俺は少しだけランクの高い、緑色の液体が入ったポーションを指差した。

値段は少し高いけど、回復量も多いはずだ。これも投資だ。


「ほう、景気がいいねぇ。まいどあり!」


ポーション3本と、ついでに携帯食料(干し肉と固いパン)と水袋も新しく購入した。

これで準備は万端だ。


(あとは…)


道具屋を出て、アークライトの北門へ向かって歩きながら、ふとレナさんの言葉が頭をよぎった。


(黒っぽい影、か…)


本当に追跡者なのだろうか? それとも、ただの噂?

あの人のことだ、俺を試すために言っただけかもしれない。


(…考えたって仕方ない。今は依頼に集中しよう)


もし本当に危険が迫っているなら、それに備えるためにも、俺はもっと強くならないといけない。

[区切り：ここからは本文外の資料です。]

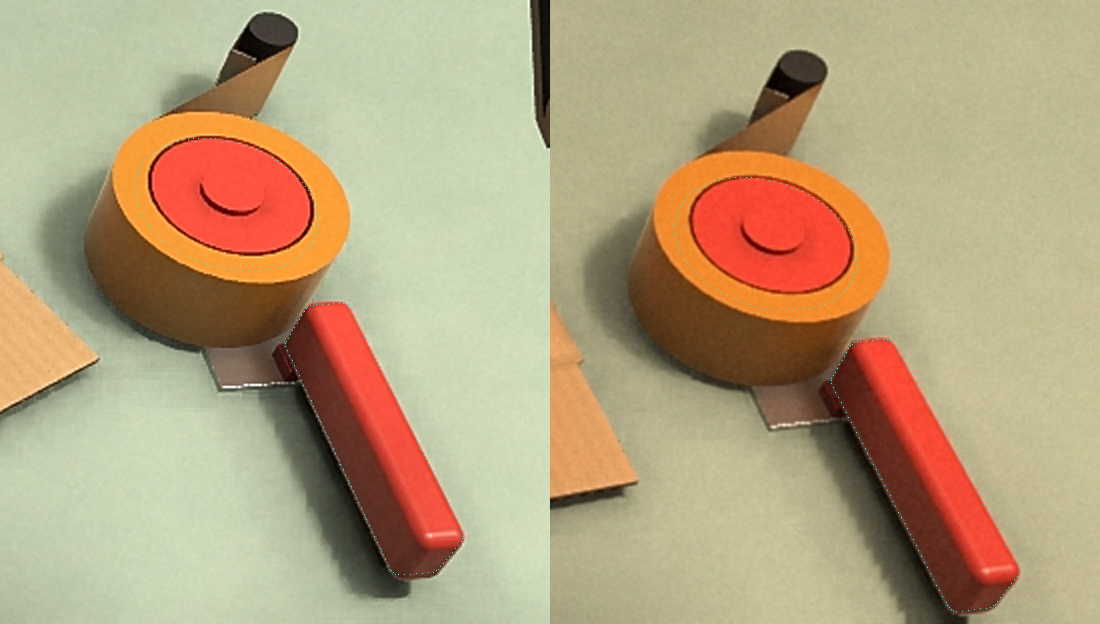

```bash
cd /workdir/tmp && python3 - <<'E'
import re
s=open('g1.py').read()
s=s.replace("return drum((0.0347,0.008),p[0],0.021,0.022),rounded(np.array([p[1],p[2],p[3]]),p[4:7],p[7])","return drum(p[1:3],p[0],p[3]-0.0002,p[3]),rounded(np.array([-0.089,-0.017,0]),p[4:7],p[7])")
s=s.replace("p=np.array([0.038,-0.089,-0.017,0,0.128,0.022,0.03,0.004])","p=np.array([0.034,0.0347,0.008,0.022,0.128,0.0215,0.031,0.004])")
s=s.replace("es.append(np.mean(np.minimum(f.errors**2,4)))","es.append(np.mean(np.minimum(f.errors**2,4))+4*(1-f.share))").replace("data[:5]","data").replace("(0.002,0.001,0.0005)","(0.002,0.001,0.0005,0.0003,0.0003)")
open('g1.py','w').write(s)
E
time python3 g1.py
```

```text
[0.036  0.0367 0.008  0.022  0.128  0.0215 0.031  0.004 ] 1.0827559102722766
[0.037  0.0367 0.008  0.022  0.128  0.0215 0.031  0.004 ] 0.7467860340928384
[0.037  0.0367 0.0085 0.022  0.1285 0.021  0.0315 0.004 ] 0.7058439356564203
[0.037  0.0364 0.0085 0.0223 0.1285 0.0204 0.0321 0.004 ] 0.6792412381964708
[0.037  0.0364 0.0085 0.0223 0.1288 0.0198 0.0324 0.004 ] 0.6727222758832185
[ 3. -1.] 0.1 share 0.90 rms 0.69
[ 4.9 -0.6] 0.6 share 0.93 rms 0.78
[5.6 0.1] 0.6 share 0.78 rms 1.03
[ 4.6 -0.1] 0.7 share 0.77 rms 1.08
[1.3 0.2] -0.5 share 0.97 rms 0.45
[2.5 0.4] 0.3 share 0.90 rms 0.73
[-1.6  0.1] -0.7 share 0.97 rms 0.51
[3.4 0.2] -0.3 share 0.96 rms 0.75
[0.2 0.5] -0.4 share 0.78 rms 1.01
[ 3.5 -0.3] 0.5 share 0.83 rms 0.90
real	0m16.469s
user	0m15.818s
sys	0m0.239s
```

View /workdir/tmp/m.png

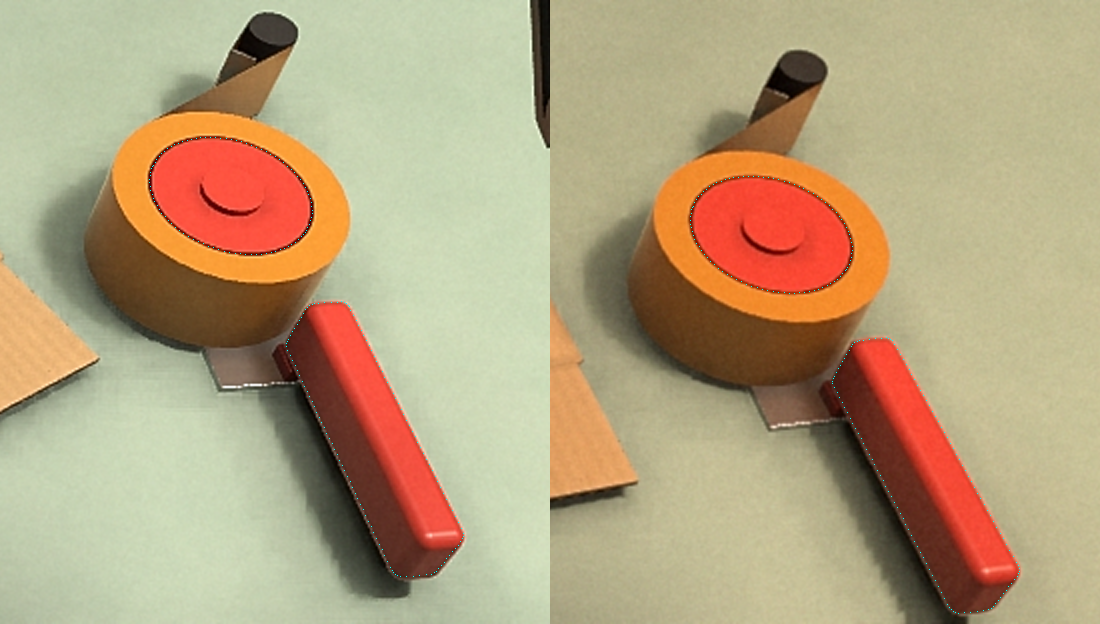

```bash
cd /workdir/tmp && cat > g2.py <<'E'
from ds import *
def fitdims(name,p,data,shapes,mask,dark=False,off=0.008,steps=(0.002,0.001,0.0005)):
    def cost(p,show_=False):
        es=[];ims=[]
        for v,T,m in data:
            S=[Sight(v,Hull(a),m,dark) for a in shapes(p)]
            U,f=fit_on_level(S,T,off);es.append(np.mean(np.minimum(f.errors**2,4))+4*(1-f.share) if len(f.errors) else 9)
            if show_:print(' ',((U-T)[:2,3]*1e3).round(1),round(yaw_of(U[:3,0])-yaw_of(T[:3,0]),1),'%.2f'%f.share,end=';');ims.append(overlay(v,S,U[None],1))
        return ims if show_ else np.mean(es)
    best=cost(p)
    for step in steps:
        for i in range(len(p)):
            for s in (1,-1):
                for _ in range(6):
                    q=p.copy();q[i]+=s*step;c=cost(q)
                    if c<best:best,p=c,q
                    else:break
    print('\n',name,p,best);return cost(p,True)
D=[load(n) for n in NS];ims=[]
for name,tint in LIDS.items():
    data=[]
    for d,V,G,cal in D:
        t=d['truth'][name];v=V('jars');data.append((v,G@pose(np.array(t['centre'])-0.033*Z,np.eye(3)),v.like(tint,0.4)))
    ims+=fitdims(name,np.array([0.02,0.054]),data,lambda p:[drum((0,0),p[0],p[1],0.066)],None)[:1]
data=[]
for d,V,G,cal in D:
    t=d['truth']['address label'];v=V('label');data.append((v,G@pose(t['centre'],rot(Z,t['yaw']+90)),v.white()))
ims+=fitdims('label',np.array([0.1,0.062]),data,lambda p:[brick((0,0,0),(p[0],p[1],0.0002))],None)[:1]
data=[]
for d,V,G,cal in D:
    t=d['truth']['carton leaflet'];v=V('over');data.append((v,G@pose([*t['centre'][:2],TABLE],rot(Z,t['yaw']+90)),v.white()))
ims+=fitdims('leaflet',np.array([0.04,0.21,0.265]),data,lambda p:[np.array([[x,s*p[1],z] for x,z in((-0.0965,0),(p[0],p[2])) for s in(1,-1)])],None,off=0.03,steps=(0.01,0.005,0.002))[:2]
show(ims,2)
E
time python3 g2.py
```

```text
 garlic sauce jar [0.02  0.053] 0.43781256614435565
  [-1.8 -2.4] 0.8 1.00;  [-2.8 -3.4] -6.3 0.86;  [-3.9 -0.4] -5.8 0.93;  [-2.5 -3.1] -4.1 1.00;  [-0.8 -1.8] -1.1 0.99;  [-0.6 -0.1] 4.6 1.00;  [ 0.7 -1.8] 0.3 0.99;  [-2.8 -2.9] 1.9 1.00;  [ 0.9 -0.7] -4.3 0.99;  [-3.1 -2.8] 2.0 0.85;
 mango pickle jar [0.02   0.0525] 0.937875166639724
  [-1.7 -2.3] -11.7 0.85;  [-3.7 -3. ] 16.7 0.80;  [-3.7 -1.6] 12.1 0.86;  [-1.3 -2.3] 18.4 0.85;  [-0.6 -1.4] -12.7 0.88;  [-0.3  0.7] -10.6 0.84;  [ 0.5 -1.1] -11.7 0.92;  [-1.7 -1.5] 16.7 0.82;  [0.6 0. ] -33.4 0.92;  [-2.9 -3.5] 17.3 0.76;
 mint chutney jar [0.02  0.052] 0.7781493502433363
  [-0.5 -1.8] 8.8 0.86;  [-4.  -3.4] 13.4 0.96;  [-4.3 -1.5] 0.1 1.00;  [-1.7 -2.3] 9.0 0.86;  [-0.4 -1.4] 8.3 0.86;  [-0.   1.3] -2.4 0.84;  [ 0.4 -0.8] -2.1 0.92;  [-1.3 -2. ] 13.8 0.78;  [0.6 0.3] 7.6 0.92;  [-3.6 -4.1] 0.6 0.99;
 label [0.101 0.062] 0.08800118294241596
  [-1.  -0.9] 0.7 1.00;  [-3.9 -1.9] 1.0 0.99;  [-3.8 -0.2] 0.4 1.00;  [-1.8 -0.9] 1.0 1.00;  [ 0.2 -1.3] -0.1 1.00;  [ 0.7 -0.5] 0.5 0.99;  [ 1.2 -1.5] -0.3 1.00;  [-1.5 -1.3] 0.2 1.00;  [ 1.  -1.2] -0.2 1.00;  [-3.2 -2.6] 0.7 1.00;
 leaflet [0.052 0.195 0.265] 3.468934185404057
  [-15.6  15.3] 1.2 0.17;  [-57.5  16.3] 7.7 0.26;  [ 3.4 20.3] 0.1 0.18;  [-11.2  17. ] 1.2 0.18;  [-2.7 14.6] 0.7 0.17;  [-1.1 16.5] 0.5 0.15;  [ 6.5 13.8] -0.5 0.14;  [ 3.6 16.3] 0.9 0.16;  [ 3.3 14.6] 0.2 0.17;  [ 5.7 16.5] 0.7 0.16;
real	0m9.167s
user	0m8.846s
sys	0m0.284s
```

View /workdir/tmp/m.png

そのためには、目の前の依頼を着実にこなしていくしかないんだ。


俺は雑念を振り払い、前を向く。

アークライトの北門が見えてきた。ここを抜ければ、街の外だ。


(よし、行くか!)


新しい剣『ナイトソード』を腰に、新しい盾『カイトシールド』を腕に。

胸と肩には鋼鉄の守り。

バックパックには回復薬と食料。

そして、心には次なる戦いへの意欲。


俺は衛兵に軽く会釈をして、アークライトの北門をくぐり抜けた。

目指すは、巨大ネズミが巣食うという古い廃坑。

新たな冒険が、また始まる!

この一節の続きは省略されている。